L & M argues that Frigiking is distinguishable from this case because of L & M’s allegations of BEI’s breach, efforts to reduce the debt, and a repayment agreement. These distinctions do not persuade us of the existence of a material dispute as to justification for cancellation. We fail to see how BEI’s alleged breaches of the contract in February and March 1996 are material to the question of its justification for cancellation, a justification which arose prior to those alleged breaches. As of February 12, 1996, L & M was already overdue as to payments under the November 1995 agreement.

IV.

14

The district court concluded L & M’s claims for tortious interference with a contract and prospective business advantage require proof of malice under Kansas law. See L & M Enters., 45 F. Supp. 2d at 887 (“Both tortious interference with a contract and tortious interference with contractual expectations or a prospective business advantage are predicated on malicious conduct by the defendant.” (quoting Turner v. Halliburton Co., 722 P.2d 1106 (Kan. 1986))). L & M disputes the district court’s interpretation of Kansas law and cites DP-Tek Inc. v.

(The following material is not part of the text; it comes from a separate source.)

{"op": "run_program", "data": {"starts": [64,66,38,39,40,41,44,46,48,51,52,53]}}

AT & T Global Information Co., 891 F. Supp. 1510 (D. Kan. 1995), for the proposition that a plaintiff only needs to show malice when a tortious interference claim is based upon defamation. Discussing the elements of tortious interference under Kansas law, a footnote in DP-Tek states:

15

This court does not believe that the Turner case supports an interpretation that actual malice is required for a finding of wrongful conduct sufficient to support a tortious interference claim. While the Turner case does discuss an actual malice standard, that is only because the plaintiff’s tortious interference claim was based upon alleged defamatory statements….

16

Id. at 1520 n.14.

17

We disagree with DP-Tek’s interpretation of Kansas law. The Kansas Supreme Court has applied the Turner malice requirement in a tortious interference case not involving defamation. See Dickens v. Snodgrass Dunlap & Co., 872 P.2d 252, 257 (Kan. 1994) (“Tortious interference with a contract is predicated on malicious conduct by the defendant.” (citing Turner, 722 P.2d at 1106)). Dickens thus clearly indicates that malice is a predicate for tortious interference and is not limited to cases involving allegations of defamatory conduct. We follow the pronouncement of the state’s highest court rather than a distinction urged in a federal district court footnote.

18

L & M does not point to specific facts showing malicious conduct by BEI, instead basing this appeal on the argument that malice is not an element of tortious interference claims. L & M’s failure to prevail on this point of law thus ends its case as to its tort claims.

V.

19

The judgment is AFFIRMED. The mandate shall issue forthwith.

NOTE:

*

The Honorable Frank J. Magill, Senior Circuit Judge, United States Court of Appeals for the Eighth Circuit, sitting by designation.